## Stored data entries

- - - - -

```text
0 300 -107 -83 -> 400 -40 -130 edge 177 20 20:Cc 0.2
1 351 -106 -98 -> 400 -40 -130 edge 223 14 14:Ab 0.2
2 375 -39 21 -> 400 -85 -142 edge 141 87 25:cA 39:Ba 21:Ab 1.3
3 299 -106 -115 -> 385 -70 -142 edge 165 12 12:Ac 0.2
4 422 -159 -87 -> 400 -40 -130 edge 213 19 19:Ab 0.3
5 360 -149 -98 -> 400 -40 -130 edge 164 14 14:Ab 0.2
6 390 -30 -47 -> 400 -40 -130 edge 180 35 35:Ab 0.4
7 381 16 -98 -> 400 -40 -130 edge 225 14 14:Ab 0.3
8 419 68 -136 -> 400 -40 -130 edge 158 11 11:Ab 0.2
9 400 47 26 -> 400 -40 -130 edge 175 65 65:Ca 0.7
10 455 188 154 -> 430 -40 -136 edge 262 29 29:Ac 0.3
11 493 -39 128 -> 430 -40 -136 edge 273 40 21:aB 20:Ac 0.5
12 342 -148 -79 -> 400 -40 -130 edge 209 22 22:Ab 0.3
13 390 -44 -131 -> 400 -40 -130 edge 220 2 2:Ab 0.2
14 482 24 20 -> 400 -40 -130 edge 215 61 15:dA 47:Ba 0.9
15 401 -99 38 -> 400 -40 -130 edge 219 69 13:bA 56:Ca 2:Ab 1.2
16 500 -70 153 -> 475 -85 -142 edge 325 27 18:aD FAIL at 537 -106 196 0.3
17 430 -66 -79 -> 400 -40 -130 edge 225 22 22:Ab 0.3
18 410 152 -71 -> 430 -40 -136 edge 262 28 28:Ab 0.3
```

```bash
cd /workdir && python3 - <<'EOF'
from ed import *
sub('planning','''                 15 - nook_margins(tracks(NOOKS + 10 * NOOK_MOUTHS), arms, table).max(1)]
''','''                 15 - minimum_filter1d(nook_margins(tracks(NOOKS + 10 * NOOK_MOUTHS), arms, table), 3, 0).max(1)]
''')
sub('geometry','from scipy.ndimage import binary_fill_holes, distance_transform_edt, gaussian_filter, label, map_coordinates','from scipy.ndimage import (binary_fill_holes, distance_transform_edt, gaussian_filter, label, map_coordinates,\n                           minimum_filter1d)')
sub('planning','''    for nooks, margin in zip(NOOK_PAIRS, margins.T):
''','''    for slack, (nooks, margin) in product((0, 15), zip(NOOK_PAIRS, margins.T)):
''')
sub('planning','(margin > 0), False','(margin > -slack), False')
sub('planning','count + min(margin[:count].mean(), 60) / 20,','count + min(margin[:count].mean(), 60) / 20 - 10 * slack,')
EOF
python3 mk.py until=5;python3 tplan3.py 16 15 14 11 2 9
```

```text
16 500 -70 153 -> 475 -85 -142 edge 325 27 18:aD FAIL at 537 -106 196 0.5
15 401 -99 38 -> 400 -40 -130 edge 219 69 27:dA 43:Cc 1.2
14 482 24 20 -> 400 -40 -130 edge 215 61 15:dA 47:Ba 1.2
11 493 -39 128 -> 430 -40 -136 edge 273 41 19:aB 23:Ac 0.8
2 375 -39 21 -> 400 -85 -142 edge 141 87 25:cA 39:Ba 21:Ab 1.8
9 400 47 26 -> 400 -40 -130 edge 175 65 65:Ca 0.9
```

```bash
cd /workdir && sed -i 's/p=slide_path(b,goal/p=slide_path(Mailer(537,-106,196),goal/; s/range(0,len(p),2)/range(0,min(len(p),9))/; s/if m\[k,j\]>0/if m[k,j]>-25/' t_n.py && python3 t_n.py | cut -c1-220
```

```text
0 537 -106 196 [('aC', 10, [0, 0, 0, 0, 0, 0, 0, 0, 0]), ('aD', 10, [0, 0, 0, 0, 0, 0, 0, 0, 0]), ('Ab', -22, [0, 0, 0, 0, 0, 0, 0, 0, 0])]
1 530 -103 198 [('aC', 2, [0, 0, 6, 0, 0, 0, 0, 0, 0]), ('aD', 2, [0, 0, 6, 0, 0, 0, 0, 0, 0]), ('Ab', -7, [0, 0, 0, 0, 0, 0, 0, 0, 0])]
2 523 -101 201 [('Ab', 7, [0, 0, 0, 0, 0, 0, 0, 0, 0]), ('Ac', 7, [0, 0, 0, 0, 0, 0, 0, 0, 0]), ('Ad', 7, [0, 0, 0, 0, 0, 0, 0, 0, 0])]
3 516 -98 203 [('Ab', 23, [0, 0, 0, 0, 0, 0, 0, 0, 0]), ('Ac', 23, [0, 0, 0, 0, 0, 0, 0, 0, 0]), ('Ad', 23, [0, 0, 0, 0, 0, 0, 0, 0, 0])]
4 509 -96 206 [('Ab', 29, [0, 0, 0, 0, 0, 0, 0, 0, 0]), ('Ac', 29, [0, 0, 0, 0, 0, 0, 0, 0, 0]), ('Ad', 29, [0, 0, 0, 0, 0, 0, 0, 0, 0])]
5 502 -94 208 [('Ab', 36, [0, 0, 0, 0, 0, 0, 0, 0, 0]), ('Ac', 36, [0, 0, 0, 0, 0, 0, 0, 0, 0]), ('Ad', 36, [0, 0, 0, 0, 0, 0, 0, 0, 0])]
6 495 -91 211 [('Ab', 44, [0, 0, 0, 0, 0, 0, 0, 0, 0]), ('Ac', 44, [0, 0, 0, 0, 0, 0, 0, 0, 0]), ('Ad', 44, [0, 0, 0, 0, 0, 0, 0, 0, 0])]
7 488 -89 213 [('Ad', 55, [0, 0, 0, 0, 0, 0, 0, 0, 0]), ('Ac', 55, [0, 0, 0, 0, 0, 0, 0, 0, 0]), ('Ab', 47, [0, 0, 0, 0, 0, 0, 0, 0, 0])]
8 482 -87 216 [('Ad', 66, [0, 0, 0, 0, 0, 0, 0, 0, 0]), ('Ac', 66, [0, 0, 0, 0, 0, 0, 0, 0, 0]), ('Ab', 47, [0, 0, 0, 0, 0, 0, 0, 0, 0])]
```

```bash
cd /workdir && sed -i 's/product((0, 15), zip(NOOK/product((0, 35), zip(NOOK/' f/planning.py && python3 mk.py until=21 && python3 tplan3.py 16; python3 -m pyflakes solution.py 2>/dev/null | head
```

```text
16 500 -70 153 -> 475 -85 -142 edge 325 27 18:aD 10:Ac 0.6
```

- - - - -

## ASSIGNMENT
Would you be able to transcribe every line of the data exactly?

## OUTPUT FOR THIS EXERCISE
```text
0 300 -107 -83 -> 400 -40 -130 edge 177 20 20:Cc 0.2
1 351 -106 -98 -> 400 -40 -130 edge 223 14 14:Ab 0.2
2 375 -39 21 -> 400 -85 -142 edge 141 87 25:cA 39:Ba 21:Ab 1.3
3 299 -106 -115 -> 385 -70 -142 edge 165 12 12:Ac 0.2
4 422 -159 -87 -> 400 -40 -130 edge 213 19 19:Ab 0.3
5 360 -149 -98 -> 400 -40 -130 edge 164 14 14:Ab 0.2
6 390 -30 -47 -> 400 -40 -130 edge 180 35 35:Ab 0.4
7 381 16 -98 -> 400 -40 -130 edge 225 14 14:Ab 0.3
8 419 68 -136 -> 400 -40 -130 edge 158 11 11:Ab 0.2
9 400 47 26 -> 400 -40 -130 edge 175 65 65:Ca 0.7
10 455 188 154 -> 430 -40 -136 edge 262 29 29:Ac 0.3
11 493 -39 128 -> 430 -40 -136 edge 273 40 21:aB 20:Ac 0.5
12 342 -148 -79 -> 400 -40 -130 edge 209 22 22:Ab 0.3
13 390 -44 -131 -> 400 -40 -130 edge 220 2 2:Ab 0.2
14 482 24 20 -> 400 -40 -130 edge 215 61 15:dA 47:Ba 0.9
15 401 -99 38 -> 400 -40 -130 edge 219 69 13:bA 56:Ca 2:Ab 1.2
16 500 -70 153 -> 475 -85 -142 edge 325 27 18:aD FAIL at 537 -106 196 0.3
17 430 -66 -79 -> 400 -40 -130 edge 225 22 22:Ab 0.3
18 410 152 -71 -> 430 -40 -136 edge 262 28 28:Ab 0.3
```

```bash
cd /workdir && python3 - <<'EOF'
from ed import *
sub('planning','''                 15 - nook_margins(tracks(NOOKS + 10 * NOOK_MOUTHS), arms, table).max(1)]
''','''                 15 - minimum_filter1d(nook_margins(tracks(NOOKS + 10 * NOOK_MOUTHS), arms, table), 3, 0).max(1)]
''')
sub('geometry','from scipy.ndimage import binary_fill_holes, distance_transform_edt, gaussian_filter, label, map_coordinates','from scipy.ndimage import (binary_fill_holes, distance_transform_edt, gaussian_filter, label, map_coordinates,\n                           minimum_filter1d)')
sub('planning','''    for nooks, margin in zip(NOOK_PAIRS, margins.T):
''','''    for slack, (nooks, margin) in product((0, 15), zip(NOOK_PAIRS, margins.T)):
''')
sub('planning','(margin > 0), False','(margin > -slack), False')
sub('planning','count + min(margin[:count].mean(), 60) / 20,','count + min(margin[:count].mean(), 60) / 20 - 10 * slack,')
EOF
python3 mk.py until=5;python3 tplan3.py 16 15 14 11 2 9
```

```text
16 500 -70 153 -> 475 -85 -142 edge 325 27 18:aD FAIL at 537 -106 196 0.5
15 401 -99 38 -> 400 -40 -130 edge 219 69 27:dA 43:Cc 1.2
14 482 24 20 -> 400 -40 -130 edge 215 61 15:dA 47:Ba 1.2
11 493 -39 128 -> 430 -40 -136 edge 273 41 19:aB 23:Ac 0.8
2 375 -39 21 -> 400 -85 -142 edge 141 87 25:cA 39:Ba 21:Ab 1.8
9 400 47 26 -> 400 -40 -130 edge 175 65 65:Ca 0.9
```

```bash
cd /workdir && sed -i 's/p=slide_path(b,goal/p=slide_path(Mailer(537,-106,196),goal/; s/range(0,len(p),2)/range(0,min(len(p),9))/; s/if m\[k,j\]>0/if m[k,j]>-25/' t_n.py && python3 t_n.py | cut -c1-220
```

```text
0 537 -106 196 [('aC', 10, [0, 0, 0, 0, 0, 0, 0, 0, 0]), ('aD', 10, [0, 0, 0, 0, 0, 0, 0, 0, 0]), ('Ab', -22, [0, 0, 0, 0, 0, 0, 0, 0, 0])]
1 530 -103 198 [('aC', 2, [0, 0, 6, 0, 0, 0, 0, 0, 0]), ('aD', 2, [0, 0, 6, 0, 0, 0, 0, 0, 0]), ('Ab', -7, [0, 0, 0, 0, 0, 0, 0, 0, 0])]
2 523 -101 201 [('Ab', 7, [0, 0, 0, 0, 0, 0, 0, 0, 0]), ('Ac', 7, [0, 0, 0, 0, 0, 0, 0, 0, 0]), ('Ad', 7, [0, 0, 0, 0, 0, 0, 0, 0, 0])]
3 516 -98 203 [('Ab', 23, [0, 0, 0, 0, 0, 0, 0, 0, 0]), ('Ac', 23, [0, 0, 0, 0, 0, 0, 0, 0, 0]), ('Ad', 23, [0, 0, 0, 0, 0, 0, 0, 0, 0])]
4 509 -96 206 [('Ab', 29, [0, 0, 0, 0, 0, 0, 0, 0, 0]), ('Ac', 29, [0, 0, 0, 0, 0, 0, 0, 0, 0]), ('Ad', 29, [0, 0, 0, 0, 0, 0, 0, 0, 0])]
5 502 -94 208 [('Ab', 36, [0, 0, 0, 0, 0, 0, 0, 0, 0]), ('Ac', 36, [0, 0, 0, 0, 0, 0, 0, 0, 0]), ('Ad', 36, [0, 0, 0, 0, 0, 0, 0, 0, 0])]
6 495 -91 211 [('Ab', 44, [0, 0, 0, 0, 0, 0, 0, 0, 0]), ('Ac', 44, [0, 0, 0, 0, 0, 0, 0, 0, 0]), ('Ad', 44, [0, 0, 0, 0, 0, 0, 0, 0, 0])]
7 488 -89 213 [('Ad', 55, [0, 0, 0, 0, 0, 0, 0, 0, 0]), ('Ac', 55, [0, 0, 0, 0, 0, 0, 0, 0, 0]), ('Ab', 47, [0, 0, 0, 0, 0, 0, 0, 0, 0])]
8 482 -87 216 [('Ad', 66, [0, 0, 0, 0, 0, 0, 0, 0, 0]), ('Ac', 66, [0, 0, 0, 0, 0, 0, 0, 0, 0]), ('Ab', 47, [0, 0, 0, 0, 0, 0, 0, 0, 0])]
```

```bash
cd /workdir && sed -i 's/product((0, 15), zip(NOOK/product((0, 35), zip(NOOK/' f/planning.py && python3 mk.py until=21 && python3 tplan3.py 16; python3 -m pyflakes solution.py 2>/dev/null | head
```

```text
16 500 -70 153 -> 475 -85 -142 edge 325 27 18:aD 10:Ac 0.6
```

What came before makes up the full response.